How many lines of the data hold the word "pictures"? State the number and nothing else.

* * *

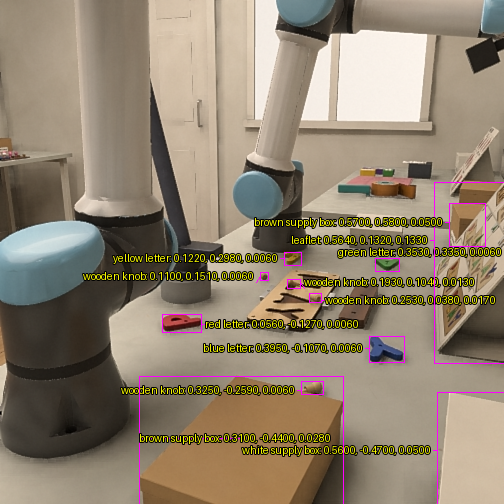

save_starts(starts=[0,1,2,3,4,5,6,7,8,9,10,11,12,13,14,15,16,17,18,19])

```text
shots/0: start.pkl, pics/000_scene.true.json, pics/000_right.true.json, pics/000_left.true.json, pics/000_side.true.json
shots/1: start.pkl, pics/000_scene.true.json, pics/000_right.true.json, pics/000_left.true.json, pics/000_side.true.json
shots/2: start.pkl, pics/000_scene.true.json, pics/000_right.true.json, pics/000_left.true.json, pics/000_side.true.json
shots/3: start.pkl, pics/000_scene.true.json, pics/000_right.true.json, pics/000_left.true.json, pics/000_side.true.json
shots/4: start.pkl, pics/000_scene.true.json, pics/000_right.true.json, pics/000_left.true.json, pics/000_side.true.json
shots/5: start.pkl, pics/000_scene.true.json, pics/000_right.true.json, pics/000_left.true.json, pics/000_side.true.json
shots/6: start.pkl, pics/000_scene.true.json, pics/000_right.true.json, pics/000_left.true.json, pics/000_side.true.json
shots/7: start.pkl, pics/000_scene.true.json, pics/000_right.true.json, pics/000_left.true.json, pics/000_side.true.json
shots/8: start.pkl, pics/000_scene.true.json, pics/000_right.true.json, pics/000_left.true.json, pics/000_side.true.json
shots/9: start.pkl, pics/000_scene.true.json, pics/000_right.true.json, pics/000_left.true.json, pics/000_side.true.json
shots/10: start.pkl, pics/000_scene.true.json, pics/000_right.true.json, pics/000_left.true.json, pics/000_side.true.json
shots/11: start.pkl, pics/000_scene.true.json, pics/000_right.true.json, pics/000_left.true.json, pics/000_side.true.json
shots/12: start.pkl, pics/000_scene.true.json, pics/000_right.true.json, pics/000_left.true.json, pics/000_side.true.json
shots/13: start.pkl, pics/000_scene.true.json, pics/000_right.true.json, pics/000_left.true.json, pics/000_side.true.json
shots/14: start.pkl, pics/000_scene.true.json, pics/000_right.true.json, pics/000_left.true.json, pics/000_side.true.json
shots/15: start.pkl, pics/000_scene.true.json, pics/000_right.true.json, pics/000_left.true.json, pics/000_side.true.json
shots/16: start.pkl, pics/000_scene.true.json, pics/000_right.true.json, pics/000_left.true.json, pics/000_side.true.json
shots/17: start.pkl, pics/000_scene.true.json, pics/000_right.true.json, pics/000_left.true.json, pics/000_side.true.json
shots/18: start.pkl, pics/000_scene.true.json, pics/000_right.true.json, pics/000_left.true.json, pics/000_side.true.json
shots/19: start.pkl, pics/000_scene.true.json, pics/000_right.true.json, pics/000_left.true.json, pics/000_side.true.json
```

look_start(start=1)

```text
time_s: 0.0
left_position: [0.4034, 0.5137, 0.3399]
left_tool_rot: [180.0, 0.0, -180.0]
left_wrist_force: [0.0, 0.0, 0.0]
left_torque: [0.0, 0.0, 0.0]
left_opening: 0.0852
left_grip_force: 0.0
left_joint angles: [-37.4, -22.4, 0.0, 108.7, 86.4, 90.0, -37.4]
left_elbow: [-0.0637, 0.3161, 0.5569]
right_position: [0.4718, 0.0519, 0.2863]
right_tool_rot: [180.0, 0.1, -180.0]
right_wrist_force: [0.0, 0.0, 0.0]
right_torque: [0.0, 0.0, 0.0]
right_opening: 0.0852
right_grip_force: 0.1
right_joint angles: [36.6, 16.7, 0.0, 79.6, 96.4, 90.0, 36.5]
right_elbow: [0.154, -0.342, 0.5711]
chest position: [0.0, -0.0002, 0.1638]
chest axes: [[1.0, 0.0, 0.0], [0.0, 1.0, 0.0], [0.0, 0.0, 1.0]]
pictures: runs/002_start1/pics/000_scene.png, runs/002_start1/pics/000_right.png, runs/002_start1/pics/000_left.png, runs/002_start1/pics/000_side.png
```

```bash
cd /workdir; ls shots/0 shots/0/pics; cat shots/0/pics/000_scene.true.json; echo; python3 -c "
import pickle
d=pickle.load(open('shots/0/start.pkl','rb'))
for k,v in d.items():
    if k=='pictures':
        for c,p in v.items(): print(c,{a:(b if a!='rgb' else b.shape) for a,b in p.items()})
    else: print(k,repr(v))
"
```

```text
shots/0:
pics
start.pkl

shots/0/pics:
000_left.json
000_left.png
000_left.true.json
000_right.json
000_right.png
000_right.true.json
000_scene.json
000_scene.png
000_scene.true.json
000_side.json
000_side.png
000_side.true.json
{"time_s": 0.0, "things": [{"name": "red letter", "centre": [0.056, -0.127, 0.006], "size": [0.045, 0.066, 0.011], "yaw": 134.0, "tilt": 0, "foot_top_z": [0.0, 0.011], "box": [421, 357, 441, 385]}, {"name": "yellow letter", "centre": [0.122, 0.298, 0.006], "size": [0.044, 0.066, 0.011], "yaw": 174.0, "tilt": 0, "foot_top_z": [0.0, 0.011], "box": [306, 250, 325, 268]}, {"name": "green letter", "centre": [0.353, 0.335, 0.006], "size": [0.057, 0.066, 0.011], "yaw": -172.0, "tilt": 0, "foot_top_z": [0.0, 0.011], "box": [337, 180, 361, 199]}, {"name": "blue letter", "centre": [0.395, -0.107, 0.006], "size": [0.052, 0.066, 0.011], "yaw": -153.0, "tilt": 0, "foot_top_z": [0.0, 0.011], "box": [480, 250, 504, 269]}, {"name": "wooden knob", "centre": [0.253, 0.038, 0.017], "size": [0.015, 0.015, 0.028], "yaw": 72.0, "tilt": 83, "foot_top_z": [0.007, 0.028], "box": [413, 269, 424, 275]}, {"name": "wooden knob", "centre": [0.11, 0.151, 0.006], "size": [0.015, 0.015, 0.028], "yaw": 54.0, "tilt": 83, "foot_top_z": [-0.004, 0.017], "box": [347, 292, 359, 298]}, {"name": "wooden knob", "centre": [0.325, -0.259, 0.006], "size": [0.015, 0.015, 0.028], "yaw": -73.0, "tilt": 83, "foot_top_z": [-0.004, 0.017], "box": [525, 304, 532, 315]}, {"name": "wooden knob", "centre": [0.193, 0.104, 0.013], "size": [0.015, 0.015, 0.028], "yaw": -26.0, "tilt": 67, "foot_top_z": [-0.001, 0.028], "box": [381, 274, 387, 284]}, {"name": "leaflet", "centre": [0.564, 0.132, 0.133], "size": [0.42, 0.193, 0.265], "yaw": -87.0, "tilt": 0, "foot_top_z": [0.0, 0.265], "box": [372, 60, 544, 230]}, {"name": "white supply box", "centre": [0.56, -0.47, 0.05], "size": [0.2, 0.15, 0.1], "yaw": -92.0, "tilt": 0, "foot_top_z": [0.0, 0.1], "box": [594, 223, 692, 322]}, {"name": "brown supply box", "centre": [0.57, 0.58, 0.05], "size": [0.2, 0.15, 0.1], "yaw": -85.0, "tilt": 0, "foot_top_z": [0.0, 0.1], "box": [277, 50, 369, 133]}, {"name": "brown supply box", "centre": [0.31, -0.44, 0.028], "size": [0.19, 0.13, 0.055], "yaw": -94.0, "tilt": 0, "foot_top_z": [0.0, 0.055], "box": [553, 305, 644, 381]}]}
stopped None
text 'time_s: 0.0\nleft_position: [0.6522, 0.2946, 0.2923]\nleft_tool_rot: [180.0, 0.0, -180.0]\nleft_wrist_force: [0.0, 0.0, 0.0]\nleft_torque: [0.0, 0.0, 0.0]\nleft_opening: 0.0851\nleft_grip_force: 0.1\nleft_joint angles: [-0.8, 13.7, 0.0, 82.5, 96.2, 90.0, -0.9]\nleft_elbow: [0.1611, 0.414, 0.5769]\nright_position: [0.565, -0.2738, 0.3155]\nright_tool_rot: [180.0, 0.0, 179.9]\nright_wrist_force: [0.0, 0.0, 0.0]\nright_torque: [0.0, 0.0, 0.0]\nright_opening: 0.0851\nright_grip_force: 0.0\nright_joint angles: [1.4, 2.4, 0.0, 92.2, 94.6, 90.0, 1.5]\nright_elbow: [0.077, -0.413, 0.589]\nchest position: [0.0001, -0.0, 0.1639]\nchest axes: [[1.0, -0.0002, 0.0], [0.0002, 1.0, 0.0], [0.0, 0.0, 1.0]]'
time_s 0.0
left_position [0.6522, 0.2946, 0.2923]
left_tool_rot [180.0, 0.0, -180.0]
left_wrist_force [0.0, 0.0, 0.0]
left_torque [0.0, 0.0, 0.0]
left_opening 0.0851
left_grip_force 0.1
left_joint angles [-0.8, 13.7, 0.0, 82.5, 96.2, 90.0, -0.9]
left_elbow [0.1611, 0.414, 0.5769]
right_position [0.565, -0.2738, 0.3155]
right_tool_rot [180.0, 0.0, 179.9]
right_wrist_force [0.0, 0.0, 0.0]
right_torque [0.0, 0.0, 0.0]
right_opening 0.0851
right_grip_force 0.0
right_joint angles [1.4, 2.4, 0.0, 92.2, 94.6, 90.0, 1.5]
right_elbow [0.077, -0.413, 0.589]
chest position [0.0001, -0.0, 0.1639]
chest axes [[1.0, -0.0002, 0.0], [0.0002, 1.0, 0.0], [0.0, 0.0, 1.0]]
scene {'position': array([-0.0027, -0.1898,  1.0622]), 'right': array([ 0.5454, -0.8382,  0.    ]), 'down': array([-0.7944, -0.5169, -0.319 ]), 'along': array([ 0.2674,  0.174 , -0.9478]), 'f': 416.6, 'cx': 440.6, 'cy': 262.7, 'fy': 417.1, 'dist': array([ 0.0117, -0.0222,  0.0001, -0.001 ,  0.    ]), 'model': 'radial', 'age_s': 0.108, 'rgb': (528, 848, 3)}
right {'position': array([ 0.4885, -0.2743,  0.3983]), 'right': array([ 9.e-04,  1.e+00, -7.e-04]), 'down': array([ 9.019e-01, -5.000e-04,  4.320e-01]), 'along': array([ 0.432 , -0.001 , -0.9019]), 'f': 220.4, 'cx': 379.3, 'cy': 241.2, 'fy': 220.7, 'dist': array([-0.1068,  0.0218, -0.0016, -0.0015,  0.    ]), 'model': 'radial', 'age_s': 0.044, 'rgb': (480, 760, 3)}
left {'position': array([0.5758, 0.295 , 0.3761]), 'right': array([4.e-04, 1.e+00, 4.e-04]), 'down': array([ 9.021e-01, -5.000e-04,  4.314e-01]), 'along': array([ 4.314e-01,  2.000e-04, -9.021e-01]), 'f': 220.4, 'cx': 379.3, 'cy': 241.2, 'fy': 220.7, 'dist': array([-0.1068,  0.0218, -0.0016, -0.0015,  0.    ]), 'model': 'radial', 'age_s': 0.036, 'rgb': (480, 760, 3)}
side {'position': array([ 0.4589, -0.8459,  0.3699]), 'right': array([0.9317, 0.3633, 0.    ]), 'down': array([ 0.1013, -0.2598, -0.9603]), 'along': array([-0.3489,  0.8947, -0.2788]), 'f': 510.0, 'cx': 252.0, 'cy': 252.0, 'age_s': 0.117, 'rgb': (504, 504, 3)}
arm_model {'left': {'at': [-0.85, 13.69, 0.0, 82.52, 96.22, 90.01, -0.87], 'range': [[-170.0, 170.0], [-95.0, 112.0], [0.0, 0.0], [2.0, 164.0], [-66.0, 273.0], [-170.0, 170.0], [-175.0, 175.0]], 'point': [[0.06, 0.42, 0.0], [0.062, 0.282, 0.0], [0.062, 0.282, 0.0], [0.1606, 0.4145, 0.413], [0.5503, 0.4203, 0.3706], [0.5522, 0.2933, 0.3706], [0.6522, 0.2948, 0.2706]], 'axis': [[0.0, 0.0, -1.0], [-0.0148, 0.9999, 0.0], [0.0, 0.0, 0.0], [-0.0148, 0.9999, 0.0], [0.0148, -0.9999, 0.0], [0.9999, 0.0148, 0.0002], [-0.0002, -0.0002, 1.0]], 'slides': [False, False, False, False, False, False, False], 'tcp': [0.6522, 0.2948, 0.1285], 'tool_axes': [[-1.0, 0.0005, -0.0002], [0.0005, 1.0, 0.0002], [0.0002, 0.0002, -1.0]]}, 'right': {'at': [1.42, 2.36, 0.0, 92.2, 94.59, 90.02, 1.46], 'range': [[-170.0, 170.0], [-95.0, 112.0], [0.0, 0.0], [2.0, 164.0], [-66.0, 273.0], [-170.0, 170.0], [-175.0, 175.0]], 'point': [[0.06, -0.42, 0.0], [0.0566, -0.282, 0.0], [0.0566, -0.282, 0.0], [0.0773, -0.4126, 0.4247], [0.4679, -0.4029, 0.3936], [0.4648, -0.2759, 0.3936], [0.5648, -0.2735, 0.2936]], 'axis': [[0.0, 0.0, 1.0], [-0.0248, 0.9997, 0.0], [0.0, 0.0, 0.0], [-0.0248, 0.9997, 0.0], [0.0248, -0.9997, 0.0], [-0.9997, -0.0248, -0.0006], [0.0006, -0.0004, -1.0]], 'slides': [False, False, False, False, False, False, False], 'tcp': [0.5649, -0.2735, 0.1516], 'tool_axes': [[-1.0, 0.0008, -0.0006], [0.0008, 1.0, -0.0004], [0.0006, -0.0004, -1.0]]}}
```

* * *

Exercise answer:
2